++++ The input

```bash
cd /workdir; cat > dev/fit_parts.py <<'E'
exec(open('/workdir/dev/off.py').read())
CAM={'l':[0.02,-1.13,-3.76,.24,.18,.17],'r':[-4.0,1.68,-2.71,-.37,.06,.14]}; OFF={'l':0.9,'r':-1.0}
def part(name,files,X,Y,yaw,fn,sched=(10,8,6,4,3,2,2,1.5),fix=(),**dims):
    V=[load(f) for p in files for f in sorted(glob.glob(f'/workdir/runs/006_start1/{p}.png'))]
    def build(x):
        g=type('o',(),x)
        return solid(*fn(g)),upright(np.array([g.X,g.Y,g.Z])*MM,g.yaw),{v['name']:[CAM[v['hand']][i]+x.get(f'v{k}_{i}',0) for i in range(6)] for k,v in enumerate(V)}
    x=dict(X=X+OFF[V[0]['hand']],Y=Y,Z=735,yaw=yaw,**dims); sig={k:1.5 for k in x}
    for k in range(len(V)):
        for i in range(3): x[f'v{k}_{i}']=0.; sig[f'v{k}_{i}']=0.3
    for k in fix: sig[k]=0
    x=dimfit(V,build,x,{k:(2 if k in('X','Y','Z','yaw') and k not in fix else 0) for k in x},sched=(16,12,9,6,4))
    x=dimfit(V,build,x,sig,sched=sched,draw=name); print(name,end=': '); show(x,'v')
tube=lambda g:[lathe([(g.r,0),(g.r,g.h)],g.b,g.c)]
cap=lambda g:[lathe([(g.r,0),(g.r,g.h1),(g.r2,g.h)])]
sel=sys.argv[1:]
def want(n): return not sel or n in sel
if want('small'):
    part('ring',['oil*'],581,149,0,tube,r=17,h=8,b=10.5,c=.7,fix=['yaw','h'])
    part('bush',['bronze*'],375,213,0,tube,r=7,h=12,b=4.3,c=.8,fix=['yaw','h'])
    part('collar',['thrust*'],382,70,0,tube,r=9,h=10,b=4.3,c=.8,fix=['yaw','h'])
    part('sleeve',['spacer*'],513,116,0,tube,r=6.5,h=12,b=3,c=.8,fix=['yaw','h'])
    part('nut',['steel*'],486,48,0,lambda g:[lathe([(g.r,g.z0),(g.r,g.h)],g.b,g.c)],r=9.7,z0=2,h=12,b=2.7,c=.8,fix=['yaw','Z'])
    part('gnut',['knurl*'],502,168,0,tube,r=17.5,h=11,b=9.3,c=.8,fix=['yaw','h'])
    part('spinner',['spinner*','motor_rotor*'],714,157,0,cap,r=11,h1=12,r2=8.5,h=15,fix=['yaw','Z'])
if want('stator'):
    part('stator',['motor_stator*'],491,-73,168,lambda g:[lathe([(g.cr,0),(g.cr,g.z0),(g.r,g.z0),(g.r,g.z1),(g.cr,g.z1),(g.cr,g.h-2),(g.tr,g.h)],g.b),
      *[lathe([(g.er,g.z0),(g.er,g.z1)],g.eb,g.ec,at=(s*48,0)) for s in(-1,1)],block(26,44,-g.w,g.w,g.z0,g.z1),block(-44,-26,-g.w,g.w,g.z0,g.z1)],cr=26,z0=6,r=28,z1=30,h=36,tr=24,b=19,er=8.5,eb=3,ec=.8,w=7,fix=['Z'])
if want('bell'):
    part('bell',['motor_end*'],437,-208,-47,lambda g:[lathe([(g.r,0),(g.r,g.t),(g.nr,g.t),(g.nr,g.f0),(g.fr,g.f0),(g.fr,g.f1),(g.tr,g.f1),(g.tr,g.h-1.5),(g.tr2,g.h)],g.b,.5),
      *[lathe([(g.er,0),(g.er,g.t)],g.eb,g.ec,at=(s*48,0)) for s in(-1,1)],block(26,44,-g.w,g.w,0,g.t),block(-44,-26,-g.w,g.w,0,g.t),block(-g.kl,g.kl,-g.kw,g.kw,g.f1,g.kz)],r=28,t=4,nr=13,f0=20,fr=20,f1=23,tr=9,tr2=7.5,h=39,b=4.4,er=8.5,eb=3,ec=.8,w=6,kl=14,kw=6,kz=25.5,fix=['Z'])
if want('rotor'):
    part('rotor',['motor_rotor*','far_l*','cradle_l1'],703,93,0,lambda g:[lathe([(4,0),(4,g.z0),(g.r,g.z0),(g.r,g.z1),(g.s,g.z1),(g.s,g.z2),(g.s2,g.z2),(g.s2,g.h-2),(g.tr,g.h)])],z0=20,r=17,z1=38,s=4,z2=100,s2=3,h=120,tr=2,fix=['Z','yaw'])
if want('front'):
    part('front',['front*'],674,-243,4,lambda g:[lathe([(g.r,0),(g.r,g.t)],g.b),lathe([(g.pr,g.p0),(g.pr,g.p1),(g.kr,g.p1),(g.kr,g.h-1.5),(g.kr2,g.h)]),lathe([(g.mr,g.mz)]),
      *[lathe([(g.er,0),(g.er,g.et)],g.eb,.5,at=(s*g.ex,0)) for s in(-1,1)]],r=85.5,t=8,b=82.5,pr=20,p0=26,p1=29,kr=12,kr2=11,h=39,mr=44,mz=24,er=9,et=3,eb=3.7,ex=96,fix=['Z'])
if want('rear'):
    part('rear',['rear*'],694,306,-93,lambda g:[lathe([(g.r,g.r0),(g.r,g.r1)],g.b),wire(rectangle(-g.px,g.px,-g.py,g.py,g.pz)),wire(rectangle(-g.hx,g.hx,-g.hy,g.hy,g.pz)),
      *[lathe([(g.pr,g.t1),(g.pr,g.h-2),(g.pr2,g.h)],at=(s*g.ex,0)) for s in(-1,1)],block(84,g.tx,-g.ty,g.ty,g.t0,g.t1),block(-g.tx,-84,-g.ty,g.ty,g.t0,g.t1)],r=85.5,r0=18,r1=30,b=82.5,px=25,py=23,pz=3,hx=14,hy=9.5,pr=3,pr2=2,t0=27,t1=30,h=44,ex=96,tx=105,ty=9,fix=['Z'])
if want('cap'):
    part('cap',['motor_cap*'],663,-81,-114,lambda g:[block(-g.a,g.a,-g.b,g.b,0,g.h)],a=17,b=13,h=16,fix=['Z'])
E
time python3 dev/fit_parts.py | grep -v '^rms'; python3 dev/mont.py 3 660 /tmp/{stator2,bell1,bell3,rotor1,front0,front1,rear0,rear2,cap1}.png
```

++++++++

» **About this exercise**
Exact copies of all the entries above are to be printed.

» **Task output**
```bash
cd /workdir; cat > dev/fit_parts.py <<'E'
exec(open('/workdir/dev/off.py').read())
CAM={'l':[0.02,-1.13,-3.76,.24,.18,.17],'r':[-4.0,1.68,-2.71,-.37,.06,.14]}; OFF={'l':0.9,'r':-1.0}
def part(name,files,X,Y,yaw,fn,sched=(10,8,6,4,3,2,2,1.5),fix=(),**dims):
    V=[load(f) for p in files for f in sorted(glob.glob(f'/workdir/runs/006_start1/{p}.png'))]
    def build(x):
        g=type('o',(),x)
        return solid(*fn(g)),upright(np.array([g.X,g.Y,g.Z])*MM,g.yaw),{v['name']:[CAM[v['hand']][i]+x.get(f'v{k}_{i}',0) for i in range(6)] for k,v in enumerate(V)}
    x=dict(X=X+OFF[V[0]['hand']],Y=Y,Z=735,yaw=yaw,**dims); sig={k:1.5 for k in x}
    for k in range(len(V)):
        for i in range(3): x[f'v{k}_{i}']=0.; sig[f'v{k}_{i}']=0.3
    for k in fix: sig[k]=0
    x=dimfit(V,build,x,{k:(2 if k in('X','Y','Z','yaw') and k not in fix else 0) for k in x},sched=(16,12,9,6,4))
    x=dimfit(V,build,x,sig,sched=sched,draw=name); print(name,end=': '); show(x,'v')
tube=lambda g:[lathe([(g.r,0),(g.r,g.h)],g.b,g.c)]
cap=lambda g:[lathe([(g.r,0),(g.r,g.h1),(g.r2,g.h)])]
sel=sys.argv[1:]
def want(n): return not sel or n in sel
if want('small'):
    part('ring',['oil*'],581,149,0,tube,r=17,h=8,b=10.5,c=.7,fix=['yaw','h'])
    part('bush',['bronze*'],375,213,0,tube,r=7,h=12,b=4.3,c=.8,fix=['yaw','h'])
    part('collar',['thrust*'],382,70,0,tube,r=9,h=10,b=4.3,c=.8,fix=['yaw','h'])
    part('sleeve',['spacer*'],513,116,0,tube,r=6.5,h=12,b=3,c=.8,fix=['yaw','h'])
    part('nut',['steel*'],486,48,0,lambda g:[lathe([(g.r,g.z0),(g.r,g.h)],g.b,g.c)],r=9.7,z0=2,h=12,b=2.7,c=.8,fix=['yaw','Z'])
    part('gnut',['knurl*'],502,168,0,tube,r=17.5,h=11,b=9.3,c=.8,fix=['yaw','h'])
    part('spinner',['spinner*','motor_rotor*'],714,157,0,cap,r=11,h1=12,r2=8.5,h=15,fix=['yaw','Z'])
if want('stator'):
    part('stator',['motor_stator*'],491,-73,168,lambda g:[lathe([(g.cr,0),(g.cr,g.z0),(g.r,g.z0),(g.r,g.z1),(g.cr,g.z1),(g.cr,g.h-2),(g.tr,g.h)],g.b),
      *[lathe([(g.er,g.z0),(g.er,g.z1)],g.eb,g.ec,at=(s*48,0)) for s in(-1,1)],block(26,44,-g.w,g.w,g.z0,g.z1),block(-44,-26,-g.w,g.w,g.z0,g.z1)],cr=26,z0=6,r=28,z1=30,h=36,tr=24,b=19,er=8.5,eb=3,ec=.8,w=7,fix=['Z'])
if want('bell'):
    part('bell',['motor_end*'],437,-208,-47,lambda g:[lathe([(g.r,0),(g.r,g.t),(g.nr,g.t),(g.nr,g.f0),(g.fr,g.f0),(g.fr,g.f1),(g.tr,g.f1),(g.tr,g.h-1.5),(g.tr2,g.h)],g.b,.5),
      *[lathe([(g.er,0),(g.er,g.t)],g.eb,g.ec,at=(s*48,0)) for s in(-1,1)],block(26,44,-g.w,g.w,0,g.t),block(-44,-26,-g.w,g.w,0,g.t),block(-g.kl,g.kl,-g.kw,g.kw,g.f1,g.kz)],r=28,t=4,nr=13,f0=20,fr=20,f1=23,tr=9,tr2=7.5,h=39,b=4.4,er=8.5,eb=3,ec=.8,w=6,kl=14,kw=6,kz=25.5,fix=['Z'])
if want('rotor'):
    part('rotor',['motor_rotor*','far_l*','cradle_l1'],703,93,0,lambda g:[lathe([(4,0),(4,g.z0),(g.r,g.z0),(g.r,g.z1),(g.s,g.z1),(g.s,g.z2),(g.s2,g.z2),(g.s2,g.h-2),(g.tr,g.h)])],z0=20,r=17,z1=38,s=4,z2=100,s2=3,h=120,tr=2,fix=['Z','yaw'])
if want('front'):
    part('front',['front*'],674,-243,4,lambda g:[lathe([(g.r,0),(g.r,g.t)],g.b),lathe([(g.pr,g.p0),(g.pr,g.p1),(g.kr,g.p1),(g.kr,g.h-1.5),(g.kr2,g.h)]),lathe([(g.mr,g.mz)]),
      *[lathe([(g.er,0),(g.er,g.et)],g.eb,.5,at=(s*g.ex,0)) for s in(-1,1)]],r=85.5,t=8,b=82.5,pr=20,p0=26,p1=29,kr=12,kr2=11,h=39,mr=44,mz=24,er=9,et=3,eb=3.7,ex=96,fix=['Z'])
if want('rear'):
    part('rear',['rear*'],694,306,-93,lambda g:[lathe([(g.r,g.r0),(g.r,g.r1)],g.b),wire(rectangle(-g.px,g.px,-g.py,g.py,g.pz)),wire(rectangle(-g.hx,g.hx,-g.hy,g.hy,g.pz)),
      *[lathe([(g.pr,g.t1),(g.pr,g.h-2),(g.pr2,g.h)],at=(s*g.ex,0)) for s in(-1,1)],block(84,g.tx,-g.ty,g.ty,g.t0,g.t1),block(-g.tx,-84,-g.ty,g.ty,g.t0,g.t1)],r=85.5,r0=18,r1=30,b=82.5,px=25,py=23,pz=3,hx=14,hy=9.5,pr=3,pr2=2,t0=27,t1=30,h=44,ex=96,tx=105,ty=9,fix=['Z'])
if want('cap'):
    part('cap',['motor_cap*'],663,-81,-114,lambda g:[block(-g.a,g.a,-g.b,g.b,0,g.h)],a=17,b=13,h=16,fix=['Z'])
E
time python3 dev/fit_parts.py | grep -v '^rms'; python3 dev/mont.py 3 660 /tmp/{stator2,bell1,bell3,rotor1,front0,front1,rear0,rear2,cap1}.png
```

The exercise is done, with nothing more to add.